The symbolism of North Street is central to that vision. In the past, Chase Bank stood at one end of the street and TD Bank at the other. Both represented the financial and commercial life of the area. Today, the former TD Bank has been transformed into Equilibrium Brewery, one of Middletown’s recognizable destinations. A financial space has become a lifestyle space where people gather and spend time. Now, at the opposite end, the former Chase Bank is being prepared as the central cultural anchor of The Bank Museum District.

If galleries, performances, food and beverage, entertainment, housing, and commercial spaces continue to develop between these two anchors, Chang believes North Street can become more than a road. It can become Middletown’s cultural economy axis, a district where multiple experiences support one another and gradually change how the city is perceived.
Chang is careful not to claim that Middletown has already become the next great cultural destination. Instead, he sees value in the fact that the city is still forming its identity. Completed cities are difficult to reinvent, but cities that are still searching for their identity can become laboratories for the future.
The challenges are real. Beacon and Hudson built their identities over many years. Middletown will need long-term programming, stable operations, collaboration with local government and businesses, and participation from residents. A cultural space alone cannot transform an entire city.
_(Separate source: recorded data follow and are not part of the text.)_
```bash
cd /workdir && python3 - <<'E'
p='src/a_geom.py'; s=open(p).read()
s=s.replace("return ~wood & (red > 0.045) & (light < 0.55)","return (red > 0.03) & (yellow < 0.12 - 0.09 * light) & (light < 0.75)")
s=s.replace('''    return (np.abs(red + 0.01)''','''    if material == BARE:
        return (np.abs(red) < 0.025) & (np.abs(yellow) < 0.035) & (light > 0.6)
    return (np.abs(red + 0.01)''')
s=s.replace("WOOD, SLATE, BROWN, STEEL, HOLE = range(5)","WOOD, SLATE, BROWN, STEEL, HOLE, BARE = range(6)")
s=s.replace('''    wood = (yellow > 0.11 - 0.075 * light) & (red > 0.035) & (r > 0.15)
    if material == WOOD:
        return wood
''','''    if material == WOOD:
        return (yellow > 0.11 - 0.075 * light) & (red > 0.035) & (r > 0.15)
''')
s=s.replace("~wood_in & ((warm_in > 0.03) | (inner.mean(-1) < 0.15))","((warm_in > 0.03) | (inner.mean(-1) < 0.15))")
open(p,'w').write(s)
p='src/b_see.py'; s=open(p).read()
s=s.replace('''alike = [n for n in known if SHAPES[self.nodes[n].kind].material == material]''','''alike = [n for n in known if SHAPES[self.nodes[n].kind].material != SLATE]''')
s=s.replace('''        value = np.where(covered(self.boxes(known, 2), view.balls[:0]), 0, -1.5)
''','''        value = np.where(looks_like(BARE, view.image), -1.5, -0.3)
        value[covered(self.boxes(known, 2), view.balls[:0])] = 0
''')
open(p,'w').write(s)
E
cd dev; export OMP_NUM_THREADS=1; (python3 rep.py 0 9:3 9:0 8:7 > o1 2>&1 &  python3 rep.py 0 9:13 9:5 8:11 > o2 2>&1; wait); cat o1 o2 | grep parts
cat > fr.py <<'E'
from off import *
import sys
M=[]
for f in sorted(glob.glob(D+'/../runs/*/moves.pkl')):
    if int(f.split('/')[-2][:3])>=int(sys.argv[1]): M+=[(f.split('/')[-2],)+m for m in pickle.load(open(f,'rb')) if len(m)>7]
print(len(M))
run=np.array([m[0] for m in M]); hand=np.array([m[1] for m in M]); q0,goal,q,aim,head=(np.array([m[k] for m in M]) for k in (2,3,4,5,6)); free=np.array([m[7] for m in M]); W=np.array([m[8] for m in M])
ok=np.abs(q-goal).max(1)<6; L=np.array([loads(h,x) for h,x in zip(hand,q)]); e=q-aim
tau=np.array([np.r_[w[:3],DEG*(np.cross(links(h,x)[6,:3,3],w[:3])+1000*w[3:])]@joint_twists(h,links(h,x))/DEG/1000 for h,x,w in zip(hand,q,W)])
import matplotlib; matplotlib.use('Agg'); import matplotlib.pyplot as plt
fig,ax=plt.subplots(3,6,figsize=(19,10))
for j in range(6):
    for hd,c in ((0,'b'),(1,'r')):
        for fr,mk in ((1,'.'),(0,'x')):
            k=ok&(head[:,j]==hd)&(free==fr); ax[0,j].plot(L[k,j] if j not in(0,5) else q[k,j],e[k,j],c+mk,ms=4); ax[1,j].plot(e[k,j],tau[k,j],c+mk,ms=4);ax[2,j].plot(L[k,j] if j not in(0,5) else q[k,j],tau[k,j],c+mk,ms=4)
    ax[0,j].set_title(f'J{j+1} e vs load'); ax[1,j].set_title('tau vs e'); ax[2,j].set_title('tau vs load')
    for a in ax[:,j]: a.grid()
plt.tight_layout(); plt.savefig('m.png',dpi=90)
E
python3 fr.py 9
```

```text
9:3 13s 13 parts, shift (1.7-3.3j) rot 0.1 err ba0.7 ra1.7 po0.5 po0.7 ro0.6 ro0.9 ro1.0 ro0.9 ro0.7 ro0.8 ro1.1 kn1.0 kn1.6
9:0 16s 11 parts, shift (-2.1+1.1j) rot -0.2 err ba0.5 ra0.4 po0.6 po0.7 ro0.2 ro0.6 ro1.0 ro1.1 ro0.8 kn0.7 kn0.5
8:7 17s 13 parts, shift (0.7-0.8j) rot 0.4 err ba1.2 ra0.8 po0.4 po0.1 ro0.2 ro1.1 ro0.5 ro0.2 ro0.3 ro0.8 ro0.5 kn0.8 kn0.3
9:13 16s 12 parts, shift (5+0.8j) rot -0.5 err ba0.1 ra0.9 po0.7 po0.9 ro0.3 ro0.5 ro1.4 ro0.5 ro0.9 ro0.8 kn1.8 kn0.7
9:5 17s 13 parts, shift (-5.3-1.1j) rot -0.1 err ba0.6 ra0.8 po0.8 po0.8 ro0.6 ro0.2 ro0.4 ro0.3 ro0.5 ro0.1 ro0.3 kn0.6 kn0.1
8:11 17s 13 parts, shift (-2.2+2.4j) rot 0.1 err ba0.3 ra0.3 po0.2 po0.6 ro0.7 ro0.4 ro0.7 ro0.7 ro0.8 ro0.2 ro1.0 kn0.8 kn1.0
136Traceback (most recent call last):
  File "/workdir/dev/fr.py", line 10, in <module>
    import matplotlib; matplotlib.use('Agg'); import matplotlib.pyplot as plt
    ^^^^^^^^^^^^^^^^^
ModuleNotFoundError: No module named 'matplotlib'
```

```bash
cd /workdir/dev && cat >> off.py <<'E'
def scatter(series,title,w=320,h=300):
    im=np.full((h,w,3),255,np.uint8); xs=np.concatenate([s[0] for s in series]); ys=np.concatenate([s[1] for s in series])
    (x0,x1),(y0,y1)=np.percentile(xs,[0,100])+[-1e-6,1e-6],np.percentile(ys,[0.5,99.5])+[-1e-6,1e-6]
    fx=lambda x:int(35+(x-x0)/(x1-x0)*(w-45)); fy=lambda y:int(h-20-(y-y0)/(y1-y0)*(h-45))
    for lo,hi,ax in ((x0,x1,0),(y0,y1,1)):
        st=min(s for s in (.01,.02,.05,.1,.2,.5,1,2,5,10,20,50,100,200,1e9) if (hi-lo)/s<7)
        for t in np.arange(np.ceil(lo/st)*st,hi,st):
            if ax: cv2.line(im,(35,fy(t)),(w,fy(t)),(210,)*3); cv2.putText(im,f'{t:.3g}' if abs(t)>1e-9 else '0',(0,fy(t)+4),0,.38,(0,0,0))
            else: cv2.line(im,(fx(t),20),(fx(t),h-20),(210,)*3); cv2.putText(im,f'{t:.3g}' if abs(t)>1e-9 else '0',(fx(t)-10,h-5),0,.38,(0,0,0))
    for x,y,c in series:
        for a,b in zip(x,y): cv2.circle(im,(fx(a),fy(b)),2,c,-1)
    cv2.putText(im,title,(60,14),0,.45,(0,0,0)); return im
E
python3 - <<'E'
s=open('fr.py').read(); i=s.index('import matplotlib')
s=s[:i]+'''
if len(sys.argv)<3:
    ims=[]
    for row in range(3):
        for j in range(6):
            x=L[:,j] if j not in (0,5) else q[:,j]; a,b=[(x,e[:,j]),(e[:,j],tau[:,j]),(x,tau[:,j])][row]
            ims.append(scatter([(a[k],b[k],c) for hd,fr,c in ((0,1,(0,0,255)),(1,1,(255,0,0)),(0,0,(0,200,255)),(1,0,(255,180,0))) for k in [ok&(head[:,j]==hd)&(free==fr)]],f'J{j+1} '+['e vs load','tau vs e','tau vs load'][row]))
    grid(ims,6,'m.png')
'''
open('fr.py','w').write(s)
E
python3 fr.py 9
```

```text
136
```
But a well-designed cultural anchor, connected to a broader urban structure, can change the direction of a city.
From Chang’s point of view, the next phase of Middletown’s development is not simply about construction, renovation, or investment. It is about narrative. As former financial buildings become cultural spaces, Middletown’s story is shifting! What once represented money and banking may soon represent art, technology, community, and imagination. For Chang, that is the meaning of “Beyond Beacon.” Middletown does not need to become a copy of another city. It needs to become itself.